FILOSOFÍA FISCAL DE CLINTON

Cualquiera que haya sido la retórica de los presidentes Reagan y Bush, la verdad es que durante sus gobiernos la economía norteamericana hizo una expansión a debe , en el más puro espíritu keynesiano, hasta llegar a niveles insostenibles, en los cuales el déficit fiscal anual bordea los 300.000 millones de dólares, alrededor del 4 por ciento del PIB de Estados Unidos. El peso acumulativo de los sucesivos déficit anuales se está volviendo insoportable para los norteamericanos, y una de las promesas que llevó a Clinton a la Presidencia fue precisamente el poner en orden la casa, y devolverle a la economía norteamericana un ritmo satisfactorio de crecimiento sobre bases financieras sanas.

Por: REDACCIÓN EL TIEMPO
07 de marzo 1993 , 12:00 a. m.

Hace ya algunos días que el presidente Clinton presentó ante la opinión pública su estrategia para reducir el déficit fiscal a niveles más manejables, del orden de 200.000 millones de dólares, que para 1997 equivaldrían al 2.7 por ciento del PIB. Lo interesante de la propuesta es que este saneamiento fiscal no se lograría simplemente con una elevación de los impuestos, como lo habrían hecho los keynesianos ortodoxos, o con una reducción del gasto público y del tamaño del Estado, como lo pretendería la nueva derecha.

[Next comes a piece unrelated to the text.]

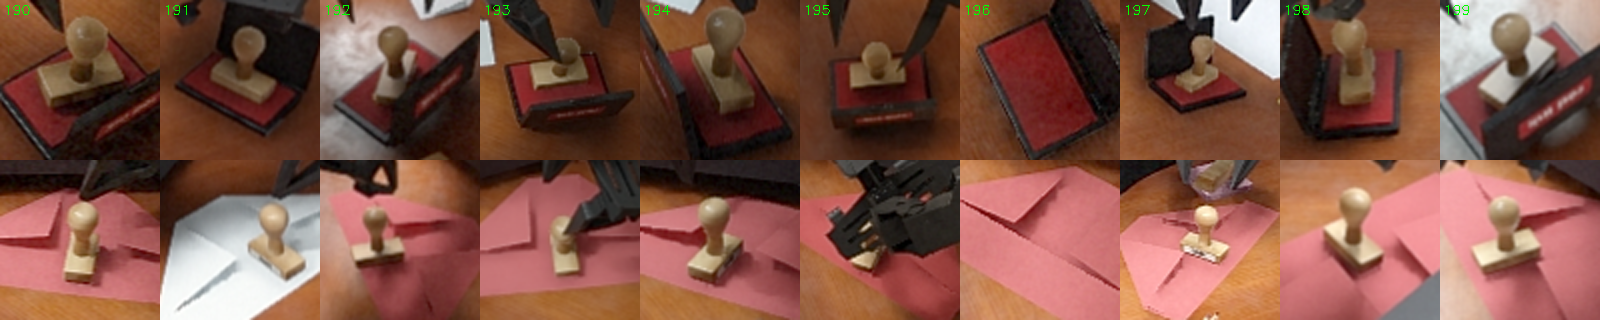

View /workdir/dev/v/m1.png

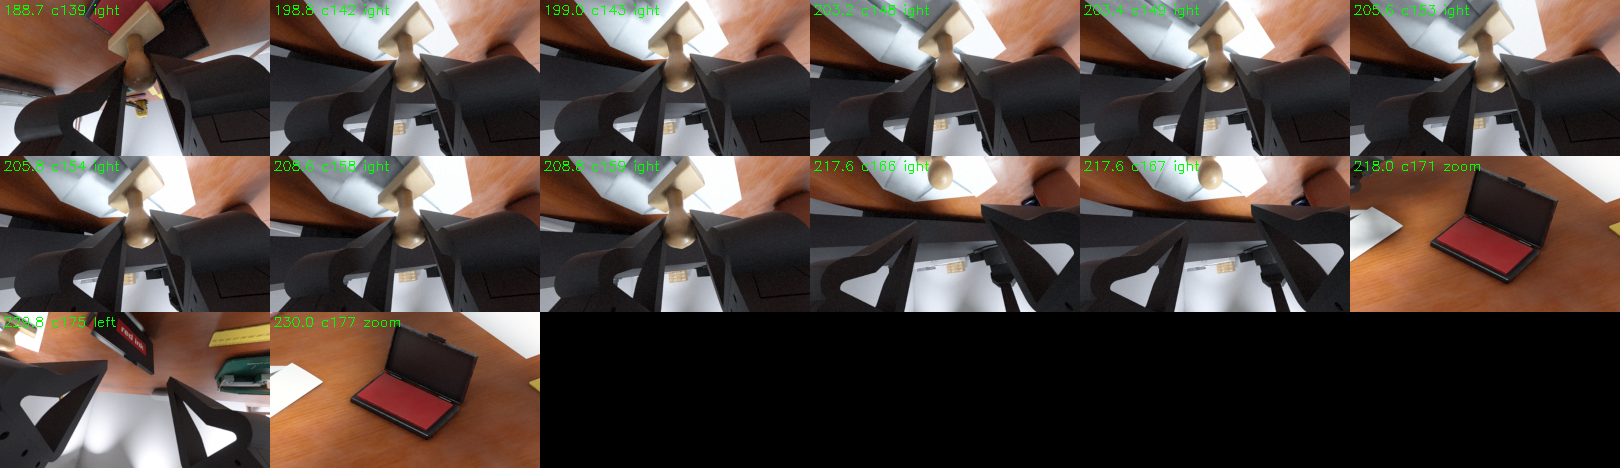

El programa del presidente Clinton se propone reducir entre 1994 y 1998 el déficit fiscal en 473.000 millones de dólares, de los cuales 168.000 millones se conseguirían por reducciones en el gasto, y 305.000 millones por incrementos en los impuestos. La mayor parte de la carga tributaria adicional vendría de la elevación de las tasas del impuesto de renta a los contribuyentes más ricos, hasta llegar casi al 40 por ciento para aquéllos con rentas líquidas gravables por encima de 250.000 dólares por año. También se incrementarían al 36 por ciento las tarifas del impuesto a la renta de sociedades, y habría una significativa contribución de la clase media vía los impuestos a la energía (gasolina, ACPM, energía eléctrica).

Sorprendentemente, el proyecto del presidente Clinton también incluye algunas reducciones en impuestos, fundamentalmente para promover la inversión en activos fijos, especialmente de la pequeña y la mediana empresa, y para disminuir la carga tributaria a los grupos más pobres. Queda aquí claramente reflejada la convicción presidencial de que el modelo neoliberal de Reagan y Bush no se preocupó suficientemente por los problemas de empleo, cuyo mejor generador son precisamente las pequeñas empresas, ni por los de la pobreza, que se expandió considerablemente durante los años del experimento neoliberal en Estados Unidos.

Las reducciones en el gasto público ocurrirían ante todo en el sector de las partidas correspondientes a las Fuerzas Armadas, aprovechando la desaparición de la amenaza soviética y con ella la de la carrera armamentista. El sistema federal de salud sería puesto bajo control, para frenar su tremenda escalada en los costos, especialmente en las remuneraciones de los médicos. También se buscarían ahorros a través de una reducción del 3 por ciento en la nómina federal.

De nuevo, sin embargo, hay sorpresas. El Presidente Clinton propone incrementar el gasto público en una serie de sectores que a su juicio son claves para devolverle a la sociedad norteamericana la capacidad de competir en mejores condiciones en el mercado mundial. Estos sectores son la formación de recursos humanos, a todo nivel, desde programas de nutrición a los niños hasta el reentrenamiento de la fuerza de trabajo; la protección del medio ambiente; las campañas preventivas de salud, el mejoramiento de la infraestructura de transporte y la financiación de programas prioritarios de ciencia y tecnología, que aumenten las ventajas competitivas de la economía.

En resumen, el programa del Presidente Clinton busca reducir a tamaños más manejables el déficit fiscal norteamericano, aumentando la equidad de la sociedad a través de mayores impuestos a los ricos, y mayores subsidios a los pobres, mientras se busca simultáneamente darle a la economía más capacidad de competencia en la guerra de los bloques internacionales, a través de inversiones selectivas en recursos humanos, en infraestructura y en ciencia y tecnología. Hay mucho que aprender en este programa, que riñe con algunos dogmas preciados del modelo neoliberal que tan a destiempo y con tanto entusiasmo han venido copiando los gobiernos latinoamericanos.